2.   TERM OF EMPLOYMENT

2.1  ENGAGEMENT

     The Company shall employ the Employee as Chief Executive Officer
     and the Employee shall serve the Company (or, if directed by the Company,
     one or more Group Members) in accordance with this Agreement during the
     Term.

2.2  TERM

     This Agreement, and the Employees' employment with the Company,
     will continue from the Operative Date for a period of 2 years after which
     it will be automatically renewed from year to year unless it is terminated
     by either party under Clause 8.

3.   EMPLOYEE'S OBLIGATIONS

3.1  POSITION

     The Employee shall perform the duties of Chief Executive Officer
     or any other position that may be agreed in writing between the Company and
     the Employee from time to time.

3.2  DUTIES OF EMPLOYEE

     The Employee shall, as Chief Executive Officer, during the Term,
     report to the Chairman of the Board and the Board of Directors of the
     Company and shall do the following:

     (a)  Give the whole of his time, ability and attention in
          normal working hours, or when reasonably required outside those hours,
          to the business and affairs of the Company and any Relevant Group
          Member.  The Employee will not be entitled to receive any remuneration
          for work performed outside ordinary business hours.

 
     (b)  Faithfully and diligently perform the duties and
          exercise the powers consistent with his office that may be assigned to
          him by the Company or any Relevant Group Member from time to time.

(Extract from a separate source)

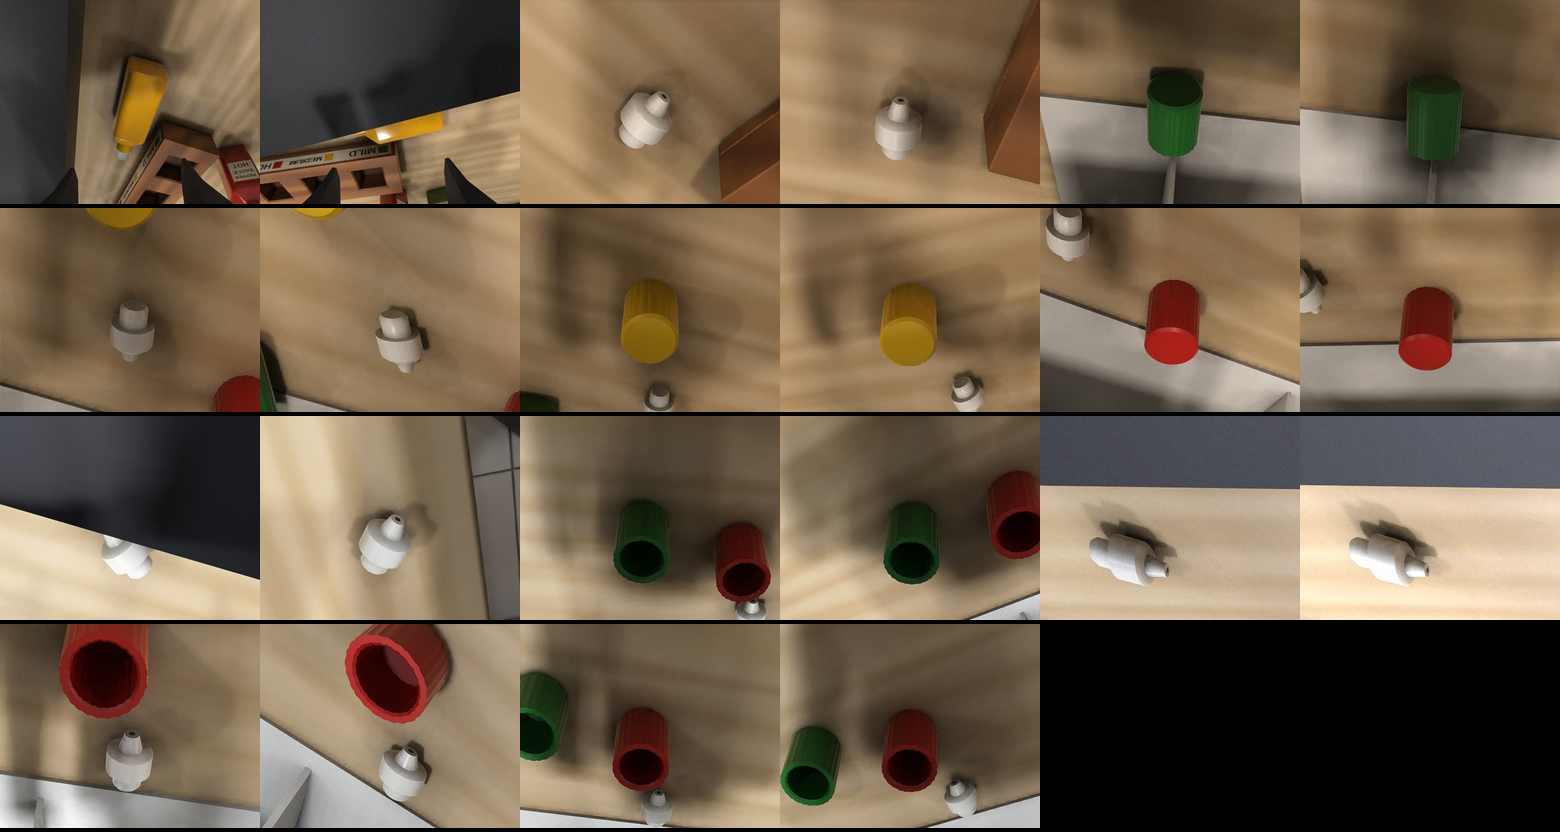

     (c)  Comply with all reasonable directions given to him by
          the Company or any Relevant Group Member.

     (d)  Observe and comply with the provisions set out in any
          written policy, practice or procedure circulated by the Company or any
          Relevant Group Member from time to time.

     (e)  Use his best endeavours to promote the interests of the
          Group.

     (f)  Protect the property of the Group from theft, loss,
          damage or neglect and without delay give notice immediately to the
          Company or any Relevant Group Member or its responsible
          representatives of any theft, loss, damage or neglect of such property
          which may come to his knowledge.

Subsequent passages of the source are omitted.